Machine Learning Algorithms for Alzheimer’s Progression Risk Prediction top
PI: Jinying Chen
Intern: Vijetha Balakundi
This internship is in collaboration with the Chobanian & Avedisian School of Medicine Data Science Core The development of Alzheimer’s disease (AD) can span many years before symptom manifestation and clinical diagnosis. Effective treatments for AD are considered controversial and only minimally slow down progression. Assessing and identifying people with risk in cognitive decline and progression along the AD disease continuum may enable earlier intervention and better prognosis via modifiable risk factors and therefore reduce the disease burden. This internship will work on developing interpretable machine learning for risk prediction in AD progression.

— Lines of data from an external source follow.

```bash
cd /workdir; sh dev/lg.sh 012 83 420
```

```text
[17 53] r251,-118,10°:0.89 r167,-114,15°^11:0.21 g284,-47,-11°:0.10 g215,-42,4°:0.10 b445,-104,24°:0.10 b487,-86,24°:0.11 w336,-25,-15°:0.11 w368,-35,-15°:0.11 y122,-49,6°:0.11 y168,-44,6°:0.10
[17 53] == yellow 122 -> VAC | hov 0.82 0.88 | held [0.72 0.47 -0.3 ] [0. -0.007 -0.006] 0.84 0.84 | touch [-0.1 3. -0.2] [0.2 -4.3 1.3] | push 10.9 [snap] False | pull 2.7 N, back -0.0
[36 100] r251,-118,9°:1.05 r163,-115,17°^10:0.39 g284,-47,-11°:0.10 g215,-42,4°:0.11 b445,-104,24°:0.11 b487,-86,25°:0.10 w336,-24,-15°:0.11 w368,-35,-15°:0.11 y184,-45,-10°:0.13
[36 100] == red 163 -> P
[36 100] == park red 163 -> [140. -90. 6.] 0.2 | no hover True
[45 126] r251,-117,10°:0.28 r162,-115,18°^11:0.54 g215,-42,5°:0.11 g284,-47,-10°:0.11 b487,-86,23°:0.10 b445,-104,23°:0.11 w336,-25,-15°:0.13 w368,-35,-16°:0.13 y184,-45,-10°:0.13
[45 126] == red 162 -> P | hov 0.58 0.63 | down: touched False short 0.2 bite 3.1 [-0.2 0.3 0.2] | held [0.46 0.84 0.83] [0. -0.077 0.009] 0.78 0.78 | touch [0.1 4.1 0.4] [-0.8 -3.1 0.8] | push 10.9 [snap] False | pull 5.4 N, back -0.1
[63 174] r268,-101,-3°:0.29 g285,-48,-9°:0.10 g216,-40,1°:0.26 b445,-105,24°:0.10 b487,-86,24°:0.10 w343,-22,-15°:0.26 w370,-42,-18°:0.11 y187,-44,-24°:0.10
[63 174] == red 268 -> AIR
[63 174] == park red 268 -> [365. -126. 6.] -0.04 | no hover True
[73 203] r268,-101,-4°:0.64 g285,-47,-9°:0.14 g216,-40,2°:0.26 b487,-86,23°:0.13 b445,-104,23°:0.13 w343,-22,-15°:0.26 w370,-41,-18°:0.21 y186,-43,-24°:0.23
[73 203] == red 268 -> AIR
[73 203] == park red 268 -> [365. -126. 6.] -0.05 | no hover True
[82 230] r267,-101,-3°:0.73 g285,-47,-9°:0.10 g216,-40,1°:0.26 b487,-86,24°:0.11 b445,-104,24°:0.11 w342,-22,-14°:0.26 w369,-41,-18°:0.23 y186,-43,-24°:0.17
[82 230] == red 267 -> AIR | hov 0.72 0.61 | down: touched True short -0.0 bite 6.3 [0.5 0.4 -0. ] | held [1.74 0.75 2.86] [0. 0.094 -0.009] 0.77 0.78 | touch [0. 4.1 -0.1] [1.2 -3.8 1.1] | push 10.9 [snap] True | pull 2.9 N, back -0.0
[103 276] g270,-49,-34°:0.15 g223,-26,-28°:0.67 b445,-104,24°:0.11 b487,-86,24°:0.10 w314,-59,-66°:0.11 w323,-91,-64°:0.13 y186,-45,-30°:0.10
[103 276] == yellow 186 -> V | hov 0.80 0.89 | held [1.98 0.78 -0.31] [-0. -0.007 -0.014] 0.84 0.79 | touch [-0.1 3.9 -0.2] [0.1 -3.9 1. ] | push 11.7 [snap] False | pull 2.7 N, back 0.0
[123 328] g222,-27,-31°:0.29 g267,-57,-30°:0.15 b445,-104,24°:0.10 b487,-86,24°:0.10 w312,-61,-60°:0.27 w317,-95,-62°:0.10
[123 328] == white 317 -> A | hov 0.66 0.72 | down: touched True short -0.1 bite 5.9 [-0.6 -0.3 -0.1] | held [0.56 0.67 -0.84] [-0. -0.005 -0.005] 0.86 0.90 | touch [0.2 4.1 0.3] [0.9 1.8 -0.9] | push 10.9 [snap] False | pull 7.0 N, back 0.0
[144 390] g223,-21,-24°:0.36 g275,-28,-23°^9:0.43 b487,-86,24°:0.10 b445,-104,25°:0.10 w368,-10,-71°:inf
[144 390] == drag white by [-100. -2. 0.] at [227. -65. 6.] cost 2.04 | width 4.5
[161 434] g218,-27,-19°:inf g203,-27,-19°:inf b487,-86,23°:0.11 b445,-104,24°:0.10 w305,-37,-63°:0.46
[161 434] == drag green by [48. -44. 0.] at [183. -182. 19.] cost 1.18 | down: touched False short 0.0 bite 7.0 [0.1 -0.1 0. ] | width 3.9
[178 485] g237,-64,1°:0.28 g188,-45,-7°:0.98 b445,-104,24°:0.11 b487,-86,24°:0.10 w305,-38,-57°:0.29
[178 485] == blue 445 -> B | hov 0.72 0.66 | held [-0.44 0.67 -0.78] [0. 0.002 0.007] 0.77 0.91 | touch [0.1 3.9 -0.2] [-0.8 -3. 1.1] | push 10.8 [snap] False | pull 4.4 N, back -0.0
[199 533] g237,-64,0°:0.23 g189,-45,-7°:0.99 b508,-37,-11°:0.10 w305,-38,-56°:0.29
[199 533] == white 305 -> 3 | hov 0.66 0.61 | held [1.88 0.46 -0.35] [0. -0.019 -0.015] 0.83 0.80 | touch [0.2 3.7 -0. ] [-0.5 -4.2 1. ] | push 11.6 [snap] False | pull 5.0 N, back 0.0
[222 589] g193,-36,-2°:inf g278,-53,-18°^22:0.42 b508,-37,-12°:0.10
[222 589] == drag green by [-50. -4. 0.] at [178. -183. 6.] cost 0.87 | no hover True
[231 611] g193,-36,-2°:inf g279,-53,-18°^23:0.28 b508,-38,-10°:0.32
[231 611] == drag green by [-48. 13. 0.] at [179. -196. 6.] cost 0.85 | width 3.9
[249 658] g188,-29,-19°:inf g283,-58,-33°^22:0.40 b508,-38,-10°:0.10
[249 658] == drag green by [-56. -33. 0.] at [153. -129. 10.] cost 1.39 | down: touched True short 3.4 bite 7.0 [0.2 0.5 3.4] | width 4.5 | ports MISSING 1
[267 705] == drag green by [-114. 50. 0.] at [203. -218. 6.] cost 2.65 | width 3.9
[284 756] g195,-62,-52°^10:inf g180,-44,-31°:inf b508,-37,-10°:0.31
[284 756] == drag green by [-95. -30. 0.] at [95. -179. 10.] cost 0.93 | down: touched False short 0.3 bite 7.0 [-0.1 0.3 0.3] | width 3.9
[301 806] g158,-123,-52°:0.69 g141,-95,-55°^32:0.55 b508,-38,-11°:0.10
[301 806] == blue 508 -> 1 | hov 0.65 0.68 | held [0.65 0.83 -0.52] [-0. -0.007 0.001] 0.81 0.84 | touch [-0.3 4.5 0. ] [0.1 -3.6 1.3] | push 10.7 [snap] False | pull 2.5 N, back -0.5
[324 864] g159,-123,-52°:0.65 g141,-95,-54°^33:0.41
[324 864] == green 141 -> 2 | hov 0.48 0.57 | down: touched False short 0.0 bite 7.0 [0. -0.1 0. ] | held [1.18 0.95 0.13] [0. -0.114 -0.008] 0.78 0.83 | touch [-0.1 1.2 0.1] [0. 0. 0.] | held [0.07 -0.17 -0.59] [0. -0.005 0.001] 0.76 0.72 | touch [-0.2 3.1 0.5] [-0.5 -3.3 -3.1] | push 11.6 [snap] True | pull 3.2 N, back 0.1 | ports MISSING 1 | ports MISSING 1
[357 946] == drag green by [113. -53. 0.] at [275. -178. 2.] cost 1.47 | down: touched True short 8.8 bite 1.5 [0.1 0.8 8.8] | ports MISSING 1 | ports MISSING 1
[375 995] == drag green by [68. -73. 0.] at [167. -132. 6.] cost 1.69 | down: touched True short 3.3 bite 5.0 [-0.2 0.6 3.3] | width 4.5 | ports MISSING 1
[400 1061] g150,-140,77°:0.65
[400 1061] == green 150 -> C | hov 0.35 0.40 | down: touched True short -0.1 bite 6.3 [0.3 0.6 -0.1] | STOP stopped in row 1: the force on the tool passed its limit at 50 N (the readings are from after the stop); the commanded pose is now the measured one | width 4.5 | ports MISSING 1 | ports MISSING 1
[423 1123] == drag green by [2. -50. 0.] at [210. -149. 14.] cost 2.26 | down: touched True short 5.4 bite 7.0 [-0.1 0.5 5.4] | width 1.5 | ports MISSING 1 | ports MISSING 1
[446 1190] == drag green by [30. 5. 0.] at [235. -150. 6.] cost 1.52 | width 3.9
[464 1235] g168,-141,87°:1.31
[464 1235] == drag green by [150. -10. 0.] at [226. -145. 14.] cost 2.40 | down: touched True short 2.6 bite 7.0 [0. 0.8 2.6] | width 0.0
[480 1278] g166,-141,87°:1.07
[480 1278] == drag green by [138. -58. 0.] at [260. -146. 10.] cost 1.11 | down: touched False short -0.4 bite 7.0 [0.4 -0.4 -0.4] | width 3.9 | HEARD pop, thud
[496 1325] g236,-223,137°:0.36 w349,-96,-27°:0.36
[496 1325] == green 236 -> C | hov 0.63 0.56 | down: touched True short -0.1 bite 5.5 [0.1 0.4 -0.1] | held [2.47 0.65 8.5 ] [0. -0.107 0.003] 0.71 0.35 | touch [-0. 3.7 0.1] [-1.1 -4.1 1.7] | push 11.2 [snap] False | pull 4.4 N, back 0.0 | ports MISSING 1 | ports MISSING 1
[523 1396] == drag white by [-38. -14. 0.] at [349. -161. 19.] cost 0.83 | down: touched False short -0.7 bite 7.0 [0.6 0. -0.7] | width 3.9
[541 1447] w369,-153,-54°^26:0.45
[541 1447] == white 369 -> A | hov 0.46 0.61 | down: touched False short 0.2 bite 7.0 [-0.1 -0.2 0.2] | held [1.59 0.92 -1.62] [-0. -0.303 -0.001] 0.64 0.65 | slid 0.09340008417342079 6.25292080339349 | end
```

In silico Cell Segmentation of Spatial Transcriptomics in Triple Negative Breast Cancer Tumors top
PI: Ruben Dries
Intern: ChihWei Fan
This project focuses on solid cancer tissues that display a complex structural architecture with both cellular and non-cellular components. By creating super-resolved spatial datasets with a resolution at the single transcript level (~ 150 nm) we can distinguish both cancer and non-cancer cells, including immune, adipocytes and stromal cells, organized within small niches and larger tissue structures. In addition to the transcript coordinate information, obtained from 500 unique genes, the datasets also contain immuno-fluorescence image stains that mark the cellular nucleus and cellular components. Most of our spatial datasets are from primary tumor samples obtained from patients at Boston Medical Center and diagnosed with triple negative breast cancer, which is the most aggressive form of breast cancer and known to be very heterogeneous.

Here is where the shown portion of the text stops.